OTHER NEWS:

Balance Gene Discovered Thanks to Stumbling Fruit Flies

May 2014

TSRI scientists have discovered an important mechanism underlying sensory feedback that guides balance and limb movements. The finding, which the TSRI team uncovered in fruit flies, centers on a gene and a type of nerve cell required for detection of leg-joint angles.

The new study identified a new gene and a type of nerve cell required for detection of leg position. This image shows a stum-expressing sensory neuron in a leg joint.

“These cells resemble human nerve cells that innervate joints, and they encode joint-angle information in the same way,” said team leader and TSRI Assistant Professor Boaz Cook. If the findings can be fully replicated in humans, they could lead to a better understanding of, and treatments for, disorders arising from faulty proprioception – the detection of body position.
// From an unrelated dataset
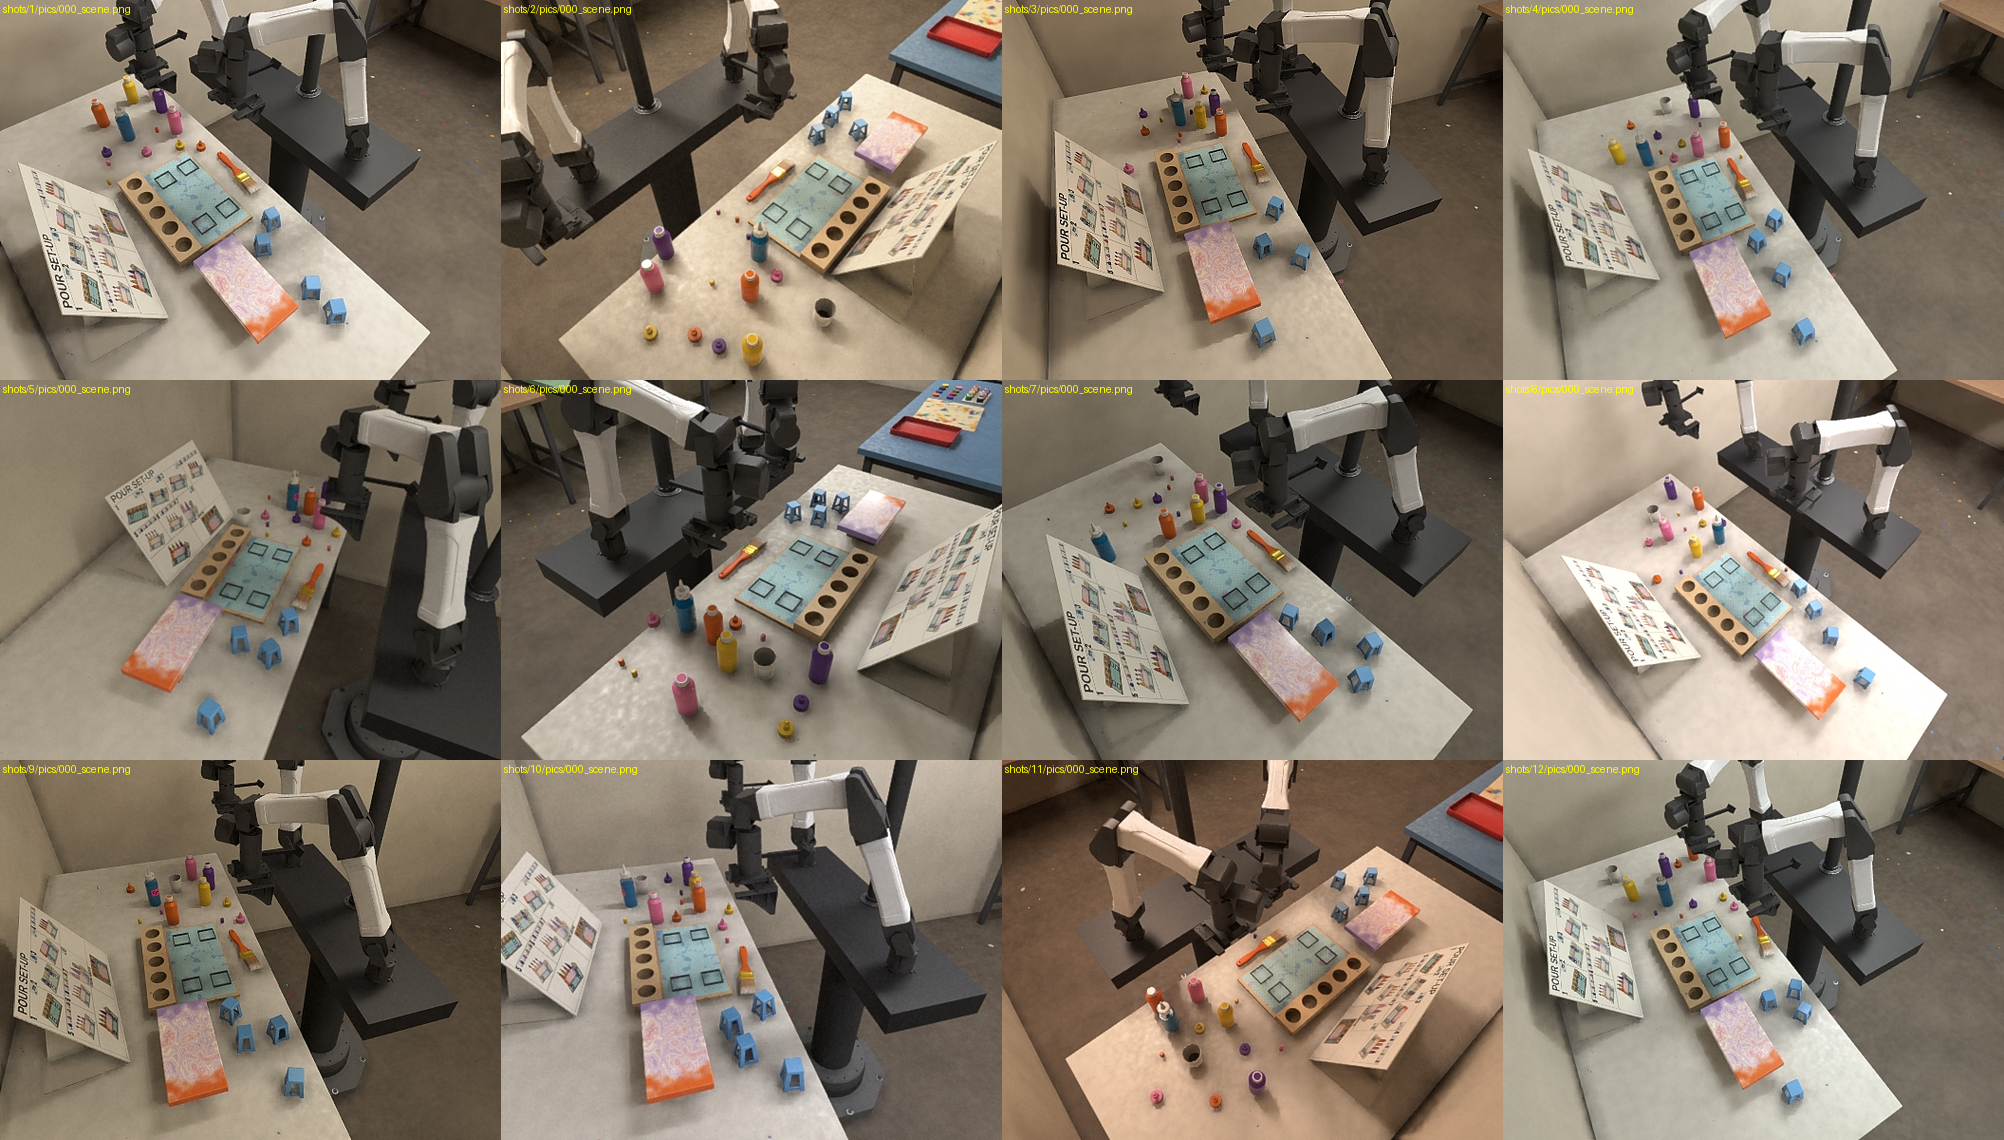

The proprioceptive sense of how limbs are positioned enables a person to touch the tip of the nose with the tip of a finger, even with eyes closed – an ability easily impaired by alcohol, which is why police often test suspected drunk drivers this way.

Scientists have known that proprioceptive signals originate from so-called mechanosensory neurons, whose nerve ends are embedded in muscles, skin and other tissues. The stretching or compression of these tissues opens ion channels in the nerve membrane, which results in a signal to the brain.

What hasn't been clear is how such a neuron can specialize in sensing just one type of membrane-distorting stimulus – such as the angle of a limb joint – yet exclude others, such as impact pressures.

In the new study, Dr. Cook and two members of his laboratory, first author Bela S. Desai, a postdoctoral fellow, and graduate student Abhishek Chadha, sought to shed some light on this mystery with a study of Drosophila fruit flies. Because they mature quickly, Drosophila are often analyzed for clues to the genetic underpinnings of basic animal behaviors.

Dr. Cook and his colleagues began with a special collection of Drosophila containing a variety of uncatalogued mutations. The scientists looked for mutant flies with walking impairments and zeroed in on several that turned out to have mutations in the same gene. The scientists named the gene stumble (stum for short).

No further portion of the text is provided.